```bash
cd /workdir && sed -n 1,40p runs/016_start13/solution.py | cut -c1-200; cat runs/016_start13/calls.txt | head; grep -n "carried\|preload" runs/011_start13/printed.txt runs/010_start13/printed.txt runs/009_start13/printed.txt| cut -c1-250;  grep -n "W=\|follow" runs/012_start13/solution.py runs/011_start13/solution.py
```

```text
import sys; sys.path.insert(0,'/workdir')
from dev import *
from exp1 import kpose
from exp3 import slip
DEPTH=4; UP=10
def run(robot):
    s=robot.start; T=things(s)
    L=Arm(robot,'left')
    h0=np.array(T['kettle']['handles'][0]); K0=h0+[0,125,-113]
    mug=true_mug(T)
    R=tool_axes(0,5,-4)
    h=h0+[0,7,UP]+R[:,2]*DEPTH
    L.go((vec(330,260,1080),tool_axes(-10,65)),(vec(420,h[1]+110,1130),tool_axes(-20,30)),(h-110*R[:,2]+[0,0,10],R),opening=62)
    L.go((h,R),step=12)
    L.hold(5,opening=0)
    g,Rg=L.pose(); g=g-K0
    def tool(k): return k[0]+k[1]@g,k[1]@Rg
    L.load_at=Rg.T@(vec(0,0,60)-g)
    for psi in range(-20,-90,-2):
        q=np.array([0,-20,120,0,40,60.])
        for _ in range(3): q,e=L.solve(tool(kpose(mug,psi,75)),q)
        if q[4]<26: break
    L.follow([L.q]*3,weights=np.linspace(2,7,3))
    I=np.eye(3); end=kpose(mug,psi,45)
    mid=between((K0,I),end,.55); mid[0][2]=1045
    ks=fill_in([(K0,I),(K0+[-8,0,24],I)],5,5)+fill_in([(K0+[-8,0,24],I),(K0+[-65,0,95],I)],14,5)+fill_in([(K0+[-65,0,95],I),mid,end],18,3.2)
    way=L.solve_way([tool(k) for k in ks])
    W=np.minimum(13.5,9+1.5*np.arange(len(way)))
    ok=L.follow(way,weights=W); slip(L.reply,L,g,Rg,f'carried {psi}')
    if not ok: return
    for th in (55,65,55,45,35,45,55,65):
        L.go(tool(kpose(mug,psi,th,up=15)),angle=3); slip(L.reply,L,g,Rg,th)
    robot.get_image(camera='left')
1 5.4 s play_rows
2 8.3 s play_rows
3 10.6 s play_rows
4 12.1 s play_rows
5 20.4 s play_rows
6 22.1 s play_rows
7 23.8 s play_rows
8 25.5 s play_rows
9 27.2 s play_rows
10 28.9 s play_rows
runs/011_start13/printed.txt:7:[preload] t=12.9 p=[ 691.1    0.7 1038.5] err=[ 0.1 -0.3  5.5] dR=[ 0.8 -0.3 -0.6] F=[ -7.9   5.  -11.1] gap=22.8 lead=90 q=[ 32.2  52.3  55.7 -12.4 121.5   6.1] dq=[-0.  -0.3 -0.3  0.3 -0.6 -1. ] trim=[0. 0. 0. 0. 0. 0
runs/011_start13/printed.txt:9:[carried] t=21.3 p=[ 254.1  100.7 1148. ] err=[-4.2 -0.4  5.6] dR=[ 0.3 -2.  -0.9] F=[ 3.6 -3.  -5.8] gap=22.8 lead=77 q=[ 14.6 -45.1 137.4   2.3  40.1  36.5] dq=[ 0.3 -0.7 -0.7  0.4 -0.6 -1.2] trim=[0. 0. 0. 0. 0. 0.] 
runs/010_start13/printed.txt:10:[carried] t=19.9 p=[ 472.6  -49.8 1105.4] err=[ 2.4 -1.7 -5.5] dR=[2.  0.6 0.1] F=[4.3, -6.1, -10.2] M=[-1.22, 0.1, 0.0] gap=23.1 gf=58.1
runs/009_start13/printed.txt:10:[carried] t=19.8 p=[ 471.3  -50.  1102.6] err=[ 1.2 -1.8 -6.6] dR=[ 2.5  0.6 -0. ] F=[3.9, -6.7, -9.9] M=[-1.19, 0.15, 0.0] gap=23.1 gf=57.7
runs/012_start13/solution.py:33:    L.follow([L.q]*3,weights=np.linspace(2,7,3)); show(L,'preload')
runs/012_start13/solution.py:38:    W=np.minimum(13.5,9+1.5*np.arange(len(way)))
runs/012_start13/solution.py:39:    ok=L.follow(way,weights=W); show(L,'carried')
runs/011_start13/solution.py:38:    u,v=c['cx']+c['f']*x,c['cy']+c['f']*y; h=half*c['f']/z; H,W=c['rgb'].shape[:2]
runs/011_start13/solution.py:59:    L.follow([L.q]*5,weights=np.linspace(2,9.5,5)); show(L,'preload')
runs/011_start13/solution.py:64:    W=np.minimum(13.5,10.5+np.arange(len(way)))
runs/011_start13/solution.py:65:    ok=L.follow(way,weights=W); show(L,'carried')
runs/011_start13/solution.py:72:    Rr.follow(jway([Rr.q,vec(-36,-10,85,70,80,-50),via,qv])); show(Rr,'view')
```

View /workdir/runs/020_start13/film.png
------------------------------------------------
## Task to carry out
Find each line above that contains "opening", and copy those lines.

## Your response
    L.go((vec(330,260,1080),tool_axes(-10,65)),(vec(420,h[1]+110,1130),tool_axes(-20,30)),(h-110*R[:,2]+[0,0,10],R),opening=62)
    L.hold(5,opening=0)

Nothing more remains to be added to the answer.